The documents, filed on Monday, state that Steven's nephew Bobby (also brother to Brendan Dassey) was seen with an unidentified man in his 50s or early 60s, who had a long grey beard.
The witness said he spotted the pair pushing a Toyota RAV-4 through the Avery property in the early morning hours of November 5th, 2005 - which was a matter of days after Teresa's disappearance.
All of which means, the chances of a third season of Making a Murderer just shot up.
Given the findings, lawyer Kathleen has asked for the case to be sent back to circuit court for new proceedings, making her case in a detailed 11 page document.
The new witness testimony could be vital in proving that Avery was wrongfully convicted for Teresa's murder - now a well-known mystery thanks to the two-part Netflix true-crime series, Making A Murderer.
Those who have watched part two of the Making A Murderer documentary series on Netflix will know that Kathleen was experimenting with evidence in the case to prove her client's innocence.
Steven Avery was convicted for the murder of Teresa Halbach in 2005 and is currently serving a life sentence without parole.
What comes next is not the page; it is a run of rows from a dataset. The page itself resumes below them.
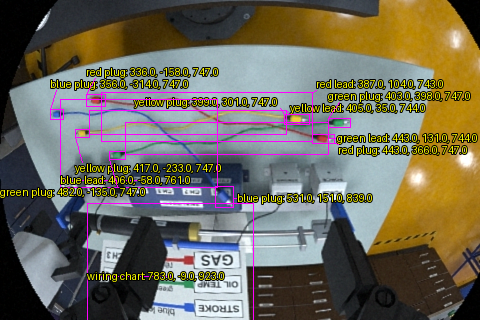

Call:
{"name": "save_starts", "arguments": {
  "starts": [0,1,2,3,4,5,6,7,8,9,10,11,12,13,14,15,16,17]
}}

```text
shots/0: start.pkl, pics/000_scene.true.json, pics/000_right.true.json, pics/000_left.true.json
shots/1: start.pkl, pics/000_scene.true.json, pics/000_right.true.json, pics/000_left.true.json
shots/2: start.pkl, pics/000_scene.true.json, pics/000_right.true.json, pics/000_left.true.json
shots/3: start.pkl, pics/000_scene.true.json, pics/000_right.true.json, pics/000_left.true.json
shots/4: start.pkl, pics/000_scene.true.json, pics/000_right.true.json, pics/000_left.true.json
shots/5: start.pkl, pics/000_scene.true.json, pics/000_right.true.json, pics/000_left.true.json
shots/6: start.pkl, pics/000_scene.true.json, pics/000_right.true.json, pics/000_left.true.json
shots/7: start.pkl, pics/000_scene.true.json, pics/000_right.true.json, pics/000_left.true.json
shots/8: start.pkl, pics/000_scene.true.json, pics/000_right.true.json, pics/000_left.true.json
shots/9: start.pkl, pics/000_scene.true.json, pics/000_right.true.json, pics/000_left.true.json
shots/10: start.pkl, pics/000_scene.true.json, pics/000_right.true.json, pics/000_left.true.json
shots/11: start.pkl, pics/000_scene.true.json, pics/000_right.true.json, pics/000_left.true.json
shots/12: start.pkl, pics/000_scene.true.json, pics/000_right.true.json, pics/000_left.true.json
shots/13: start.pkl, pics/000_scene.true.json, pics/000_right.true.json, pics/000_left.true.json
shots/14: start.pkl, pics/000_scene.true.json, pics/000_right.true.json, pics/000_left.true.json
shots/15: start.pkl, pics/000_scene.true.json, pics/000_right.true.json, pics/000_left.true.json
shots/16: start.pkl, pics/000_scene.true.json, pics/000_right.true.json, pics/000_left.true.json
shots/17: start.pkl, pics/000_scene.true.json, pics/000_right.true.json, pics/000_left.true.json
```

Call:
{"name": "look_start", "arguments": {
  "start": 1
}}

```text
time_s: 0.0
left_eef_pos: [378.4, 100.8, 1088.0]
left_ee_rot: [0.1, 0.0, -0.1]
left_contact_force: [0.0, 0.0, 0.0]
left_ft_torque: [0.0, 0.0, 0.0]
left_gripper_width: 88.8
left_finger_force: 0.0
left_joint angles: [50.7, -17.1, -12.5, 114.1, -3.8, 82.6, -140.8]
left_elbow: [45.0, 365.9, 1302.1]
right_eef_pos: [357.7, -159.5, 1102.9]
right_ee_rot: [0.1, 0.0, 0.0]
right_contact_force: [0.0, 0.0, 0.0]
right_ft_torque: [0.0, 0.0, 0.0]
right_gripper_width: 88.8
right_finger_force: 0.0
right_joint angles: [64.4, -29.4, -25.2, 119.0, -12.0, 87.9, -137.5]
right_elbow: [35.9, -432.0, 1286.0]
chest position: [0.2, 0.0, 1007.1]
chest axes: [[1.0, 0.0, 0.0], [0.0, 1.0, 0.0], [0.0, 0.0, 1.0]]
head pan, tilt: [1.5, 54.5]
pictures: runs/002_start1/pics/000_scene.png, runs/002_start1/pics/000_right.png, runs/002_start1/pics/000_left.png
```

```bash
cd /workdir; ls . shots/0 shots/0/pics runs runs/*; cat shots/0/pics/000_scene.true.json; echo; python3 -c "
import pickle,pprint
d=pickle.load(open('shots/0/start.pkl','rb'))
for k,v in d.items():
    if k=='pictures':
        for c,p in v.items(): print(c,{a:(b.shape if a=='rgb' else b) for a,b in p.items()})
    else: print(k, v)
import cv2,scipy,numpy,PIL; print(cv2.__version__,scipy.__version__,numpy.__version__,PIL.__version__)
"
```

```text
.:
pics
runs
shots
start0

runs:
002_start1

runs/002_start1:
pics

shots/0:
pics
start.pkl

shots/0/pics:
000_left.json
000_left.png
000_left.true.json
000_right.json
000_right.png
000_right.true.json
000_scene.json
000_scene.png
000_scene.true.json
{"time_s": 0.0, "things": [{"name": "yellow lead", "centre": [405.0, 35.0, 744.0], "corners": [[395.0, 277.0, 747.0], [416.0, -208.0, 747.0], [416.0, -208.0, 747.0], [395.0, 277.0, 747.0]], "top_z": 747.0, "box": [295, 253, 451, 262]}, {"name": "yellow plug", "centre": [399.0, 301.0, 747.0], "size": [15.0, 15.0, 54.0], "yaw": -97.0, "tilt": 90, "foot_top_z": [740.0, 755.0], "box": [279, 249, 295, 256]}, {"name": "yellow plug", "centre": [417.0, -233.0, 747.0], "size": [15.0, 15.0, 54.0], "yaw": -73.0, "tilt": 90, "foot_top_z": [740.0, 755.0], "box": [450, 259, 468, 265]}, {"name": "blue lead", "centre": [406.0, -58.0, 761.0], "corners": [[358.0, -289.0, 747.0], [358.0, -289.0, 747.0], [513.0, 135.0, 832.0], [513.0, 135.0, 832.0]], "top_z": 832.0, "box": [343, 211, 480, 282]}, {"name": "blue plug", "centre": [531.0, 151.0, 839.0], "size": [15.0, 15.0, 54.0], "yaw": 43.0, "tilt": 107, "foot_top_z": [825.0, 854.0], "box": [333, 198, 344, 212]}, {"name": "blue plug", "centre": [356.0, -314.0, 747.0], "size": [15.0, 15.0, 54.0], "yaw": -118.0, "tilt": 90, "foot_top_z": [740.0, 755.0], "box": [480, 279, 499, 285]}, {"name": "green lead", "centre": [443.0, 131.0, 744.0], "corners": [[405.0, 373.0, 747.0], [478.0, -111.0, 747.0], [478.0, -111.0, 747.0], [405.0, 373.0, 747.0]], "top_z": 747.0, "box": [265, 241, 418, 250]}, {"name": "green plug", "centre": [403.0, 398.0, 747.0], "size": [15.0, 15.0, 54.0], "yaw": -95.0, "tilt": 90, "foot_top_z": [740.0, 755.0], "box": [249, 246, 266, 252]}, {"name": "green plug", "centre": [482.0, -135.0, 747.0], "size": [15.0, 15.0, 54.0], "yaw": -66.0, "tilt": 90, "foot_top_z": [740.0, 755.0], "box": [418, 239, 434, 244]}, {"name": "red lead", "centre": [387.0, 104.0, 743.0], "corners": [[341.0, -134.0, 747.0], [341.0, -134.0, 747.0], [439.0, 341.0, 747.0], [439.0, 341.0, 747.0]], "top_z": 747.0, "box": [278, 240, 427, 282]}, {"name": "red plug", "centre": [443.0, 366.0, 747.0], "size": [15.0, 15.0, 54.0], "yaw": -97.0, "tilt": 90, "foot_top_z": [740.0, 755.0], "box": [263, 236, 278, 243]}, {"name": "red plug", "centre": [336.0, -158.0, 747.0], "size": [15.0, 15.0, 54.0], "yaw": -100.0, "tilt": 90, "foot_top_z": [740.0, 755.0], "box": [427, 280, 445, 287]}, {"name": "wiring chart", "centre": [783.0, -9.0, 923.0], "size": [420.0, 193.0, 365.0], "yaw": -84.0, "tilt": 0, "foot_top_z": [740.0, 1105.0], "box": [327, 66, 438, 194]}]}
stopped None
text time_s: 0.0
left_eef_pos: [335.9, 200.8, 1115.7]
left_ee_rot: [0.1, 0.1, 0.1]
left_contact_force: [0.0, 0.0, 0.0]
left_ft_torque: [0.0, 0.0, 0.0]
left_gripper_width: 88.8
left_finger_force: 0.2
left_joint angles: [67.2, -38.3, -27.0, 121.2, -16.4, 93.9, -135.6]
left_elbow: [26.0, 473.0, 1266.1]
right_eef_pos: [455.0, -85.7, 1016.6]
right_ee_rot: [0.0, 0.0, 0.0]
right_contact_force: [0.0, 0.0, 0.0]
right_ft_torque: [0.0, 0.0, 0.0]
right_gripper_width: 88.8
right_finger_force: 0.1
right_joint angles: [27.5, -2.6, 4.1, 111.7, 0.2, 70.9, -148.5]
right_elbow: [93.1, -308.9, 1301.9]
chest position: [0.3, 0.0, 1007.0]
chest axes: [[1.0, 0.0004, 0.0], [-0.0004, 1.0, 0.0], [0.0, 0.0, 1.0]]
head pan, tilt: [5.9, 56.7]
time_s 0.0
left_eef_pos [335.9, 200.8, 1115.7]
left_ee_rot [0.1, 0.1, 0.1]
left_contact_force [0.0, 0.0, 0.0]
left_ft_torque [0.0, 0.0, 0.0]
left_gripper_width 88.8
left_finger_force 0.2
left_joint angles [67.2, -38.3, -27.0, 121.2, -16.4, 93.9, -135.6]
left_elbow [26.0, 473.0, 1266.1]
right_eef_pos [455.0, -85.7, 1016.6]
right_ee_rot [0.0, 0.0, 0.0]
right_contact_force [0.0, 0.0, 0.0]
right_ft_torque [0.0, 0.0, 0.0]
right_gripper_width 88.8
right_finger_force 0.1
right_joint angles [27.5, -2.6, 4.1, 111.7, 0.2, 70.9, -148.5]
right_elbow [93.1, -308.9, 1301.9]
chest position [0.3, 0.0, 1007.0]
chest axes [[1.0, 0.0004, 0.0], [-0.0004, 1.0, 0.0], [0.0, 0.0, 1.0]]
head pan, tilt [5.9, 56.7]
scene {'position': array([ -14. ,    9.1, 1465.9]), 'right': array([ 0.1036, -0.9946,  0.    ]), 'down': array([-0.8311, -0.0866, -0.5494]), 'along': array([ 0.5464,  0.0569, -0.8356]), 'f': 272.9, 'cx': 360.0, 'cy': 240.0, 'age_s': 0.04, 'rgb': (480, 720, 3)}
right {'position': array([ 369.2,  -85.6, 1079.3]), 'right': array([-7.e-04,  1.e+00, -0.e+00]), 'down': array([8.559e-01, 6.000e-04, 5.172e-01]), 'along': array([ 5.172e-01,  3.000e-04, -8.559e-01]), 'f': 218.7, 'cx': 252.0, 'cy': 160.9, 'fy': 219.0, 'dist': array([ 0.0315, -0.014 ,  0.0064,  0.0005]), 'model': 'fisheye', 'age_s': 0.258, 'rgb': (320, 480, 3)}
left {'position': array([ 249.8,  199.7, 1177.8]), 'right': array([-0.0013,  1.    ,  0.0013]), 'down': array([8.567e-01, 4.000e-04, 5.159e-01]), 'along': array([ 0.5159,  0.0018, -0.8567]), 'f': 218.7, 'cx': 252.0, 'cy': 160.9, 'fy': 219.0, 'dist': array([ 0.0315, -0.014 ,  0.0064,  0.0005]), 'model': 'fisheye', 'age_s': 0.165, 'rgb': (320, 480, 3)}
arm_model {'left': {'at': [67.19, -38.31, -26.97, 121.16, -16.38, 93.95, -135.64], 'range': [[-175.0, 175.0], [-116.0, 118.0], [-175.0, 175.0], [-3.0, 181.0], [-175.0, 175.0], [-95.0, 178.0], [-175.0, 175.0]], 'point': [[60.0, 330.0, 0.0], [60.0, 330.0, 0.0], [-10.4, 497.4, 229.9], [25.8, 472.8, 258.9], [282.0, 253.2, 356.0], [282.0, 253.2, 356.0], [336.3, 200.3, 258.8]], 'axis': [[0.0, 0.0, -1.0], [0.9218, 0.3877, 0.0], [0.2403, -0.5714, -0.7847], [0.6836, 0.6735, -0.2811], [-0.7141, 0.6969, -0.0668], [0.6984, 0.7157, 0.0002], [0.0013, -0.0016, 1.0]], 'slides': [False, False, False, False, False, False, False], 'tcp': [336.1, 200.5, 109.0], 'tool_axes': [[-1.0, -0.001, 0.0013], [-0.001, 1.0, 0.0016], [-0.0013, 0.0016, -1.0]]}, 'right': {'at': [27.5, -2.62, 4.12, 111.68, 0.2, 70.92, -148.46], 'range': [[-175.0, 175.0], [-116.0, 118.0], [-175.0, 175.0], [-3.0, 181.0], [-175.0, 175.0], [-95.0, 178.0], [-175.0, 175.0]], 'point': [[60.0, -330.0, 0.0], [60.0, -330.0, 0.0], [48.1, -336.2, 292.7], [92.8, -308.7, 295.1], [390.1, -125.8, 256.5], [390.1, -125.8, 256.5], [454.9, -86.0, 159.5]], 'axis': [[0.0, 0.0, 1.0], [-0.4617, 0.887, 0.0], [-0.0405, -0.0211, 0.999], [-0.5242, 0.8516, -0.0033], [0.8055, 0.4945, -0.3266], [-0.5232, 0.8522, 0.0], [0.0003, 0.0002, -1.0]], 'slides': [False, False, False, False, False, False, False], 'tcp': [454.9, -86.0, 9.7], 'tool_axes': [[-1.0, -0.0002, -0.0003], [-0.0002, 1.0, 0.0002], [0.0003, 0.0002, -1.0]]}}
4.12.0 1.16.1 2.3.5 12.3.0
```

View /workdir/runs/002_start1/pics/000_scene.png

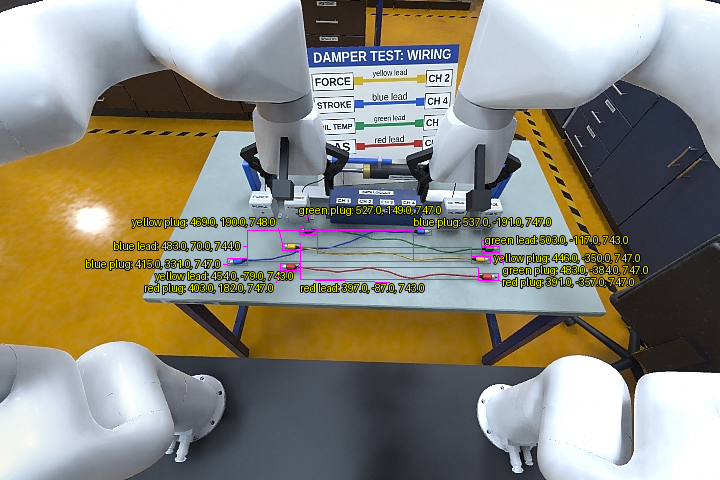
He has always maintained his innocence and, with the backing of Kathleen Zellner, is fighting for a re-trial. Steven's nephew, Brendan Dassey, was also convicted for this murder.
The Netflix show raised several questions over the fairness of their convictions, leaving many believing they were wrongfully sent down.
Steven and his lawyer Kathleen have made clear that they believe the police framed him for the murder of Teresa after he sued them for wrongful conviction in 2003.
So, what do the new documents say?
The delivery driver, named as Thomas Sowinski in the documents, said he was at Avery Salvage Yard to drop off a newspaper when he saw the pair on the property with the vehicle, according to an affidavit taken on Sunday.
He describes seeing "a shirtless Bobby Dassey ... and an unidentified older male suspiciously pushing a dark blue RAV-4 down Avery Road toward the junkyard."
The witness said he drove past Bobby Dassey, dropped the papers into the mailbox and turned around in his car to exit the property.
When he approached the RAV-4, he reports Bobby Dassey "attempted to step in front of his car to block him from leaving the property".
Thomas was within five feet of Bobby Dassey and had his headlights on, according to the court documents. He then alleges he was forced to dodge him by driving into a shallow ditch to get out of the property.
"I called out 'paperboy, gotta go,' because I was afraid for my safety," he said. "Bobby Dassey looked me in the eye and I could tell with the look in his eyes that he was not happy to see me there."
Perhaps most damning is what allegedly happened next. Thomas says that once he discovered that Teresa's vehicle was found later that day, "he realized the significance of what he had observed" and got in touch with the Manitowoc (County) Sheriff's Office.
It was there that a "female officer" told him "we already know who did it", shutting him down after he told her everything he knew.
The witness said he gave the office his phone number in case they wanted to follow up, but didn't offer a formal statement, and said that was the last he heard of them.
The document therefore claims that the state suppressed evidence of Thomas' important sighting.
"The suppressed evidence ... was favorable to the defense," the documents say, adding that as Bobby Dassey was a star witness "it would have destroyed entirely the credibility of Bobby; established that Bobby was directly involved in the murder of (Teresa); and established that Bobby planted evidence to frame his uncle."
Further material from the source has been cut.